Yet the truth is that criminals have all kinds of ways to get guns. So long as you have a semi-free society, there will be those who work to find a way through the system for any illegal good. Yes, that includes guns.

But what if we took away all freedom? What if we turned our cities into literal prisons, the kind you'd need Snake Plissken to get into and out of? Then we could stop guns from ending up in criminal hands, right?

Well, probably not since we can't seem to guarantee guns won't get into actual prisons.

A Georgia inmate somehow got hold of a gun and shot dead a prison kitchen employee before turning the weapon on himself, according to officials.

Jaydrekus Hart, who was facing at least another 19 years in Smith State Prison for voluntary manslaughter, gunned down kitchen worker Aureon Shavea Grace at around 4:30 a.m.

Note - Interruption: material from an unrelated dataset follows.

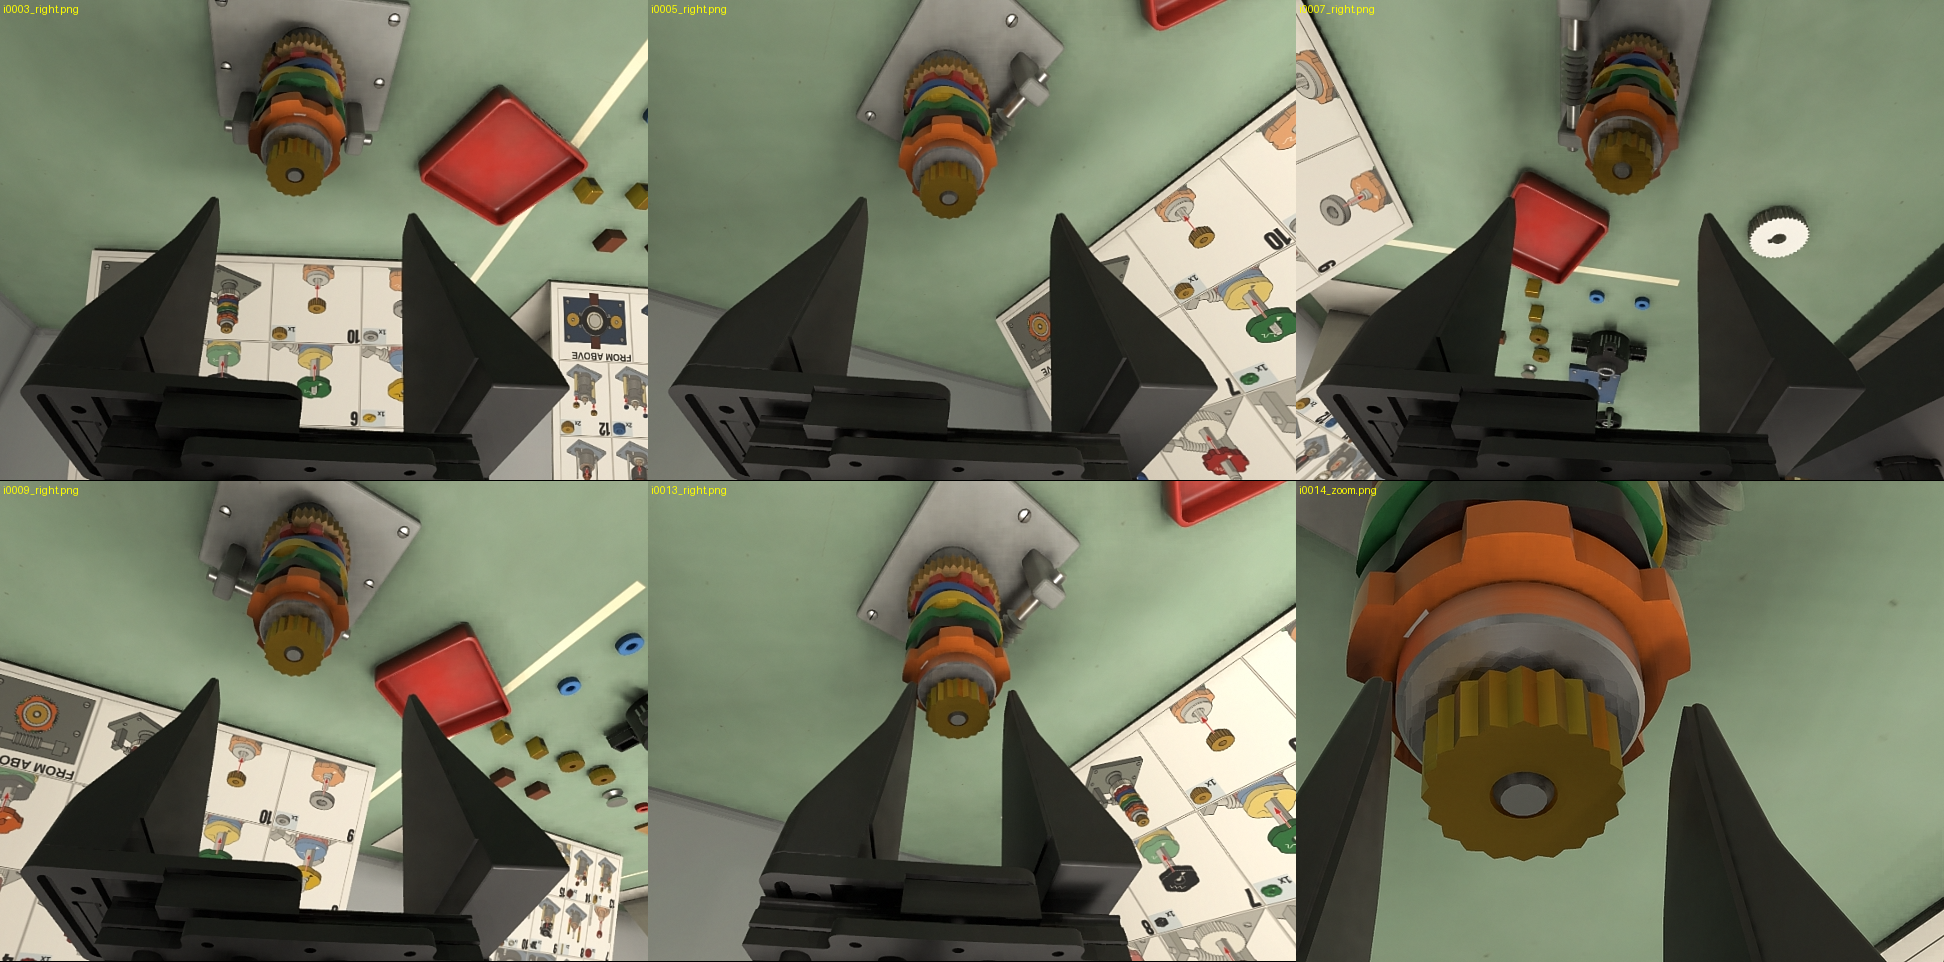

Sunday, the state’s Department of Corrections said.

The agency provided few details, including how Hart got the weapon or why he targeted the kitchen worker, who was identified by friends as a 24-year-old mom.

“The weapon is in GDC custody at this time, and a complete and thorough investigation of what led up to this tragic incident will be carried out,” the prison department said.

This is the second homicide this year at Smith State Prison, but the previous attack involved a homemade weapon, which is the usual tool for murder inside a prison.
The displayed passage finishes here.